The nurse pursed her thin lips together in a straight line. “We don’t know that for sure,” she said. “She remembers your name and clearly connects it with a sense of protection but it doesn’t mean that she remembers you as a person. She may not recognize you when you go in.”
“No, she has to,” Charlie said. There was that desperate tone again. “And Pippa. She has to remember Pippa.” If she didn’t remember Pippa, he didn’t know what would happen. The poor little girl had been through so much already and Lucy not recognizing her or knowing who she was would break her five-year-old heart.
“Why don’t you go in and see if you can talk to her and then we can handle everything from there,” the nurse suggested.
Charlie didn’t need anymore encouragement. He reached for the door handle and pushed it open as quickly as possible. “Lucy?” he said. He opened up the curtain and there she was - awake and blinking at him with those curious, bright blue eyes of hers.
For a moment, they both just stared at each other. Charlie didn’t know what to say and he didn’t even know if she remembered him. The bewildered look on her face made him feel like she probably didn’t.
“I’ve been asleep for a year and you couldn’t have the decency to be here when I woke up?” she said. “You’re a horrible husband. I’ll never know why I married you.” After a second of scowling at him, her face broke into a smile and she reached her arms out to him. “Well come here, then! I’m sure you need a hug or something. Unless your affectionate side has died over the past year. In which case, you still need a hug because I will resurrect it. It took me five years to get that where I wanted it to be and I refuse to let it be gone forever.”

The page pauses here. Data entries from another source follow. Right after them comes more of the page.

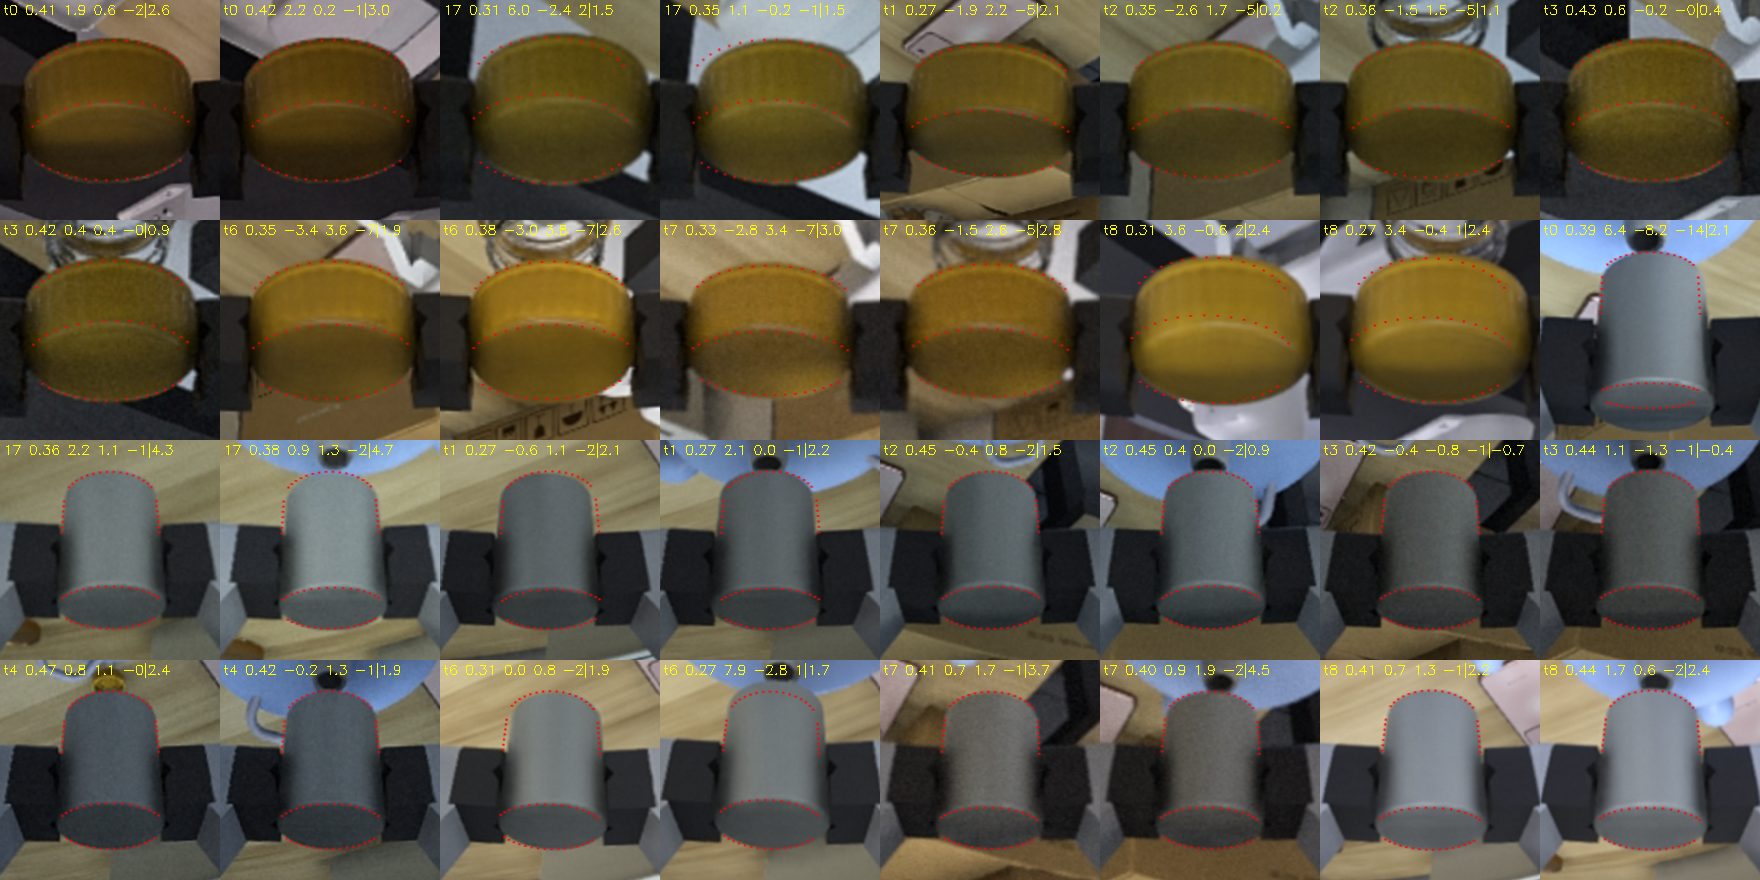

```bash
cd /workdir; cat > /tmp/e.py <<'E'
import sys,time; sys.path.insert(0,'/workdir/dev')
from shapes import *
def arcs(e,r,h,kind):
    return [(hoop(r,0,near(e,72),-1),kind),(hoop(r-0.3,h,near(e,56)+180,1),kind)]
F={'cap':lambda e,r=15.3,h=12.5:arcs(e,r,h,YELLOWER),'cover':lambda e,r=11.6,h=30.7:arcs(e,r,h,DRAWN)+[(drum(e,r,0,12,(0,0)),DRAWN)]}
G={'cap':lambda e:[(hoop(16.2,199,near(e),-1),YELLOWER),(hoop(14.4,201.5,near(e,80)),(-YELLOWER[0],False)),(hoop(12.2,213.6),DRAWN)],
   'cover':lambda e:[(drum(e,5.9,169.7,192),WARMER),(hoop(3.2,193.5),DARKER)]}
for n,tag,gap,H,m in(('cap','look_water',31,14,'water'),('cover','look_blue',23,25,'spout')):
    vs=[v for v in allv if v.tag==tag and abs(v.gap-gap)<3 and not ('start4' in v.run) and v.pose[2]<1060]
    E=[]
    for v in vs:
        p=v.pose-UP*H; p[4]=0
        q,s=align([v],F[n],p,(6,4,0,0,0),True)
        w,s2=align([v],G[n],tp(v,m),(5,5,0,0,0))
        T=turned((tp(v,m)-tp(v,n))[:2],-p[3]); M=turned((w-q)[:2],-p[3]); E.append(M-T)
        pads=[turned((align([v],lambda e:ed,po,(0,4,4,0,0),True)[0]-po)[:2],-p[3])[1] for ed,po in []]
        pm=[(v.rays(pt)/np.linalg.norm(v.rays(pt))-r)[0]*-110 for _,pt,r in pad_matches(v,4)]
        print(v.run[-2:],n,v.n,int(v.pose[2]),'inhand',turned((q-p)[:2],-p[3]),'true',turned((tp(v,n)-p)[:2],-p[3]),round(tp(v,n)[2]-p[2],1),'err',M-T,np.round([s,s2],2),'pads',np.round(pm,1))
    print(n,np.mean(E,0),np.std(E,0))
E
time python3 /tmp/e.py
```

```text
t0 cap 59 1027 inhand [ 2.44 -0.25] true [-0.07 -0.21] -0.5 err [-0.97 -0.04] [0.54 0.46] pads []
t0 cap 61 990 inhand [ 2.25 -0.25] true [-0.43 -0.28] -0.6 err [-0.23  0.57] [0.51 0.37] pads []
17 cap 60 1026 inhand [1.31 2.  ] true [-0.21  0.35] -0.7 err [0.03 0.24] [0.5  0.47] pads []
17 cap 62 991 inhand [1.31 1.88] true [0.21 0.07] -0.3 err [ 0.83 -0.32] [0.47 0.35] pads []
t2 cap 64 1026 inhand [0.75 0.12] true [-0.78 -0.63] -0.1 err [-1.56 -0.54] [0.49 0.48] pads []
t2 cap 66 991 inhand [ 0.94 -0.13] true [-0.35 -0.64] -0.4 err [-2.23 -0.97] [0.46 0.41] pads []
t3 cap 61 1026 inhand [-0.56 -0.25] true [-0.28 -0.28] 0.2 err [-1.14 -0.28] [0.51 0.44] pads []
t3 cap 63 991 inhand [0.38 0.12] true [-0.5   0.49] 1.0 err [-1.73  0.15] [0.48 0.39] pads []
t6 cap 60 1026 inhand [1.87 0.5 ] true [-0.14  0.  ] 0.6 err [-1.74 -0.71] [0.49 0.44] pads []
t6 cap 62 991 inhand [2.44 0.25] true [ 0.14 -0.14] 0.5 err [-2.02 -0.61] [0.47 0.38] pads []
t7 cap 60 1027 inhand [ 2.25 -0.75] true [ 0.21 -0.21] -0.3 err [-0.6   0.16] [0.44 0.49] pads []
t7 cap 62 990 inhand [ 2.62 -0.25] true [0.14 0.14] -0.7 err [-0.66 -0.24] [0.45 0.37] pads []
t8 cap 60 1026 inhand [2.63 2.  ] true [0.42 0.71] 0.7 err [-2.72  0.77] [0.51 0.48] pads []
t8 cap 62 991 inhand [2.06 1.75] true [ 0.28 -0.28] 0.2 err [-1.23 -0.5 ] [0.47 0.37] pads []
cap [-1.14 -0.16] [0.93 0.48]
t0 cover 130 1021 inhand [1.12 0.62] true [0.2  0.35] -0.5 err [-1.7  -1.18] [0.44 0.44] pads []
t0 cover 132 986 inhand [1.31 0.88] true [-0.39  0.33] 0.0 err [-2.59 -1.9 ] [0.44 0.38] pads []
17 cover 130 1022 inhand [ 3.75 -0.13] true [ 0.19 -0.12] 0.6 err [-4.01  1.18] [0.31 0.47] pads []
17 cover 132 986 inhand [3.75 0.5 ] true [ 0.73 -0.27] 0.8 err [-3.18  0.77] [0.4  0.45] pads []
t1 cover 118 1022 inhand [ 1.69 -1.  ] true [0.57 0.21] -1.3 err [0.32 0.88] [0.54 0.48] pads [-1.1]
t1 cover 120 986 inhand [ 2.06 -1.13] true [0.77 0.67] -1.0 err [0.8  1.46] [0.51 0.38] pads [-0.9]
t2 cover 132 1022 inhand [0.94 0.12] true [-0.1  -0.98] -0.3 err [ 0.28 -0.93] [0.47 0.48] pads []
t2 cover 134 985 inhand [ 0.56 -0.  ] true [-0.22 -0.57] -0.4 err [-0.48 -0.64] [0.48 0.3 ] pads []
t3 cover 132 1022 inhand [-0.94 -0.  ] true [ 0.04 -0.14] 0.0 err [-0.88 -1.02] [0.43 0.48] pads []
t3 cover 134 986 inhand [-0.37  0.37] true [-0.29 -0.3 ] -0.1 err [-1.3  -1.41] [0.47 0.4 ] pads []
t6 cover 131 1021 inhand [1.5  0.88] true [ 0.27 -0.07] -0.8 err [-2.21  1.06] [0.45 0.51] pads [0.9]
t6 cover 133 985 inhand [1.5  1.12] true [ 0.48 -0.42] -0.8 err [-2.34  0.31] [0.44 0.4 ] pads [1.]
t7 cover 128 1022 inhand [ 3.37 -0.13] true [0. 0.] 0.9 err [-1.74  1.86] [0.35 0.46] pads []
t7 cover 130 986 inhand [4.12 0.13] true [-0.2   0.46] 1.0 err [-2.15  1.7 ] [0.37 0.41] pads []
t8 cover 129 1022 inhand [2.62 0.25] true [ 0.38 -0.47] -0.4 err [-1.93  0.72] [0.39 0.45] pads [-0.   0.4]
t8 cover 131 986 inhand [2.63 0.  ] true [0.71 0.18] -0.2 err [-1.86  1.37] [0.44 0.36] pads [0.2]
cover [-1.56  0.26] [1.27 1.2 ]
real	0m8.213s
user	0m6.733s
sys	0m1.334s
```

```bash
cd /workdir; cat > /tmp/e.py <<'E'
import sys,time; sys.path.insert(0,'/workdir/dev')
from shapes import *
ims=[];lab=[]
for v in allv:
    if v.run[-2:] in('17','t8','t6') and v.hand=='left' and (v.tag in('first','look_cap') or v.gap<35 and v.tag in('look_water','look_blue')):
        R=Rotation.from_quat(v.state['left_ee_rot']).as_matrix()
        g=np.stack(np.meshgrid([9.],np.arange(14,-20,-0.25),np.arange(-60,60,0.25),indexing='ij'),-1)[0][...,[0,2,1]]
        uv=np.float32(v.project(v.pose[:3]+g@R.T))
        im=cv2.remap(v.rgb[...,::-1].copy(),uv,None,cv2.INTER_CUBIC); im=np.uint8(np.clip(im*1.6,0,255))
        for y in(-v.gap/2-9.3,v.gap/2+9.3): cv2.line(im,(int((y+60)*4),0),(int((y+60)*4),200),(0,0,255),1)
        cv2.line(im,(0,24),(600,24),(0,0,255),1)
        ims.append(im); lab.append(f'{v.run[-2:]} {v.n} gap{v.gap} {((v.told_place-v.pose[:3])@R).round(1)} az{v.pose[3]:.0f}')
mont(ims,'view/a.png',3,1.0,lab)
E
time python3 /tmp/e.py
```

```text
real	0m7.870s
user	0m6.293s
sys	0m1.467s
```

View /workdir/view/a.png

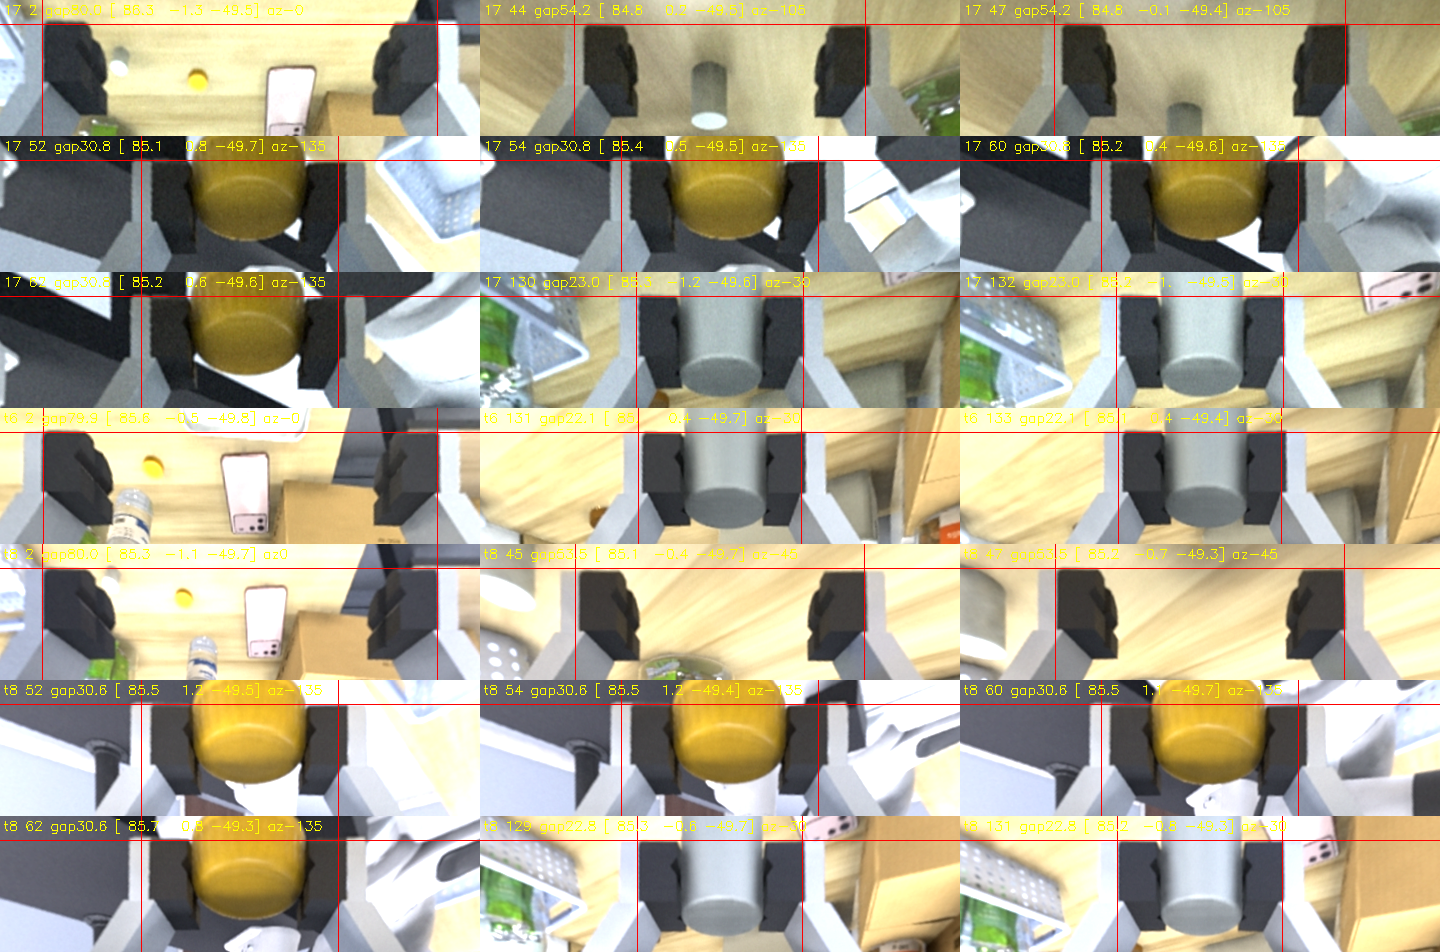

Charlie stared at her. She remembered him. She was awake. And she was absolutely, 100% herself. “Lucy,” he breathed. In a flash he was on the bed, holding her tightly to him. “Don’t ever leave me again. You can’t leave again.” He held her face in his hands and kissed her over and over again.
“Never,” Lucy promised between kisses. “Never, ever again.”
The two of them sat together on the bed. Charlie had one arm around Lucy’s waist and one hand on her cheek. Lucy’s hands were resting on the back of Charlie’s neck, playing with his hair. Their foreheads were resting against each others.
“I love you,” Charlie said after they had both been silent for a little while.
“I love you, too,” Lucy whispered. “I’m sorry I left you. I’m sorry we fought.”
Charlie shook his head. “I don’t care about that anymore,” he said. “I’m just glad you came back.”
Lucy smiled and kissed him tenderly. “You can’t get rid of me that easily, Charlie. You should know that by now.”
“I’m glad you’re annoyingly persistent when it comes to me,” Charlie said. He mirrored her smile. “I wouldn’t want it any other way.”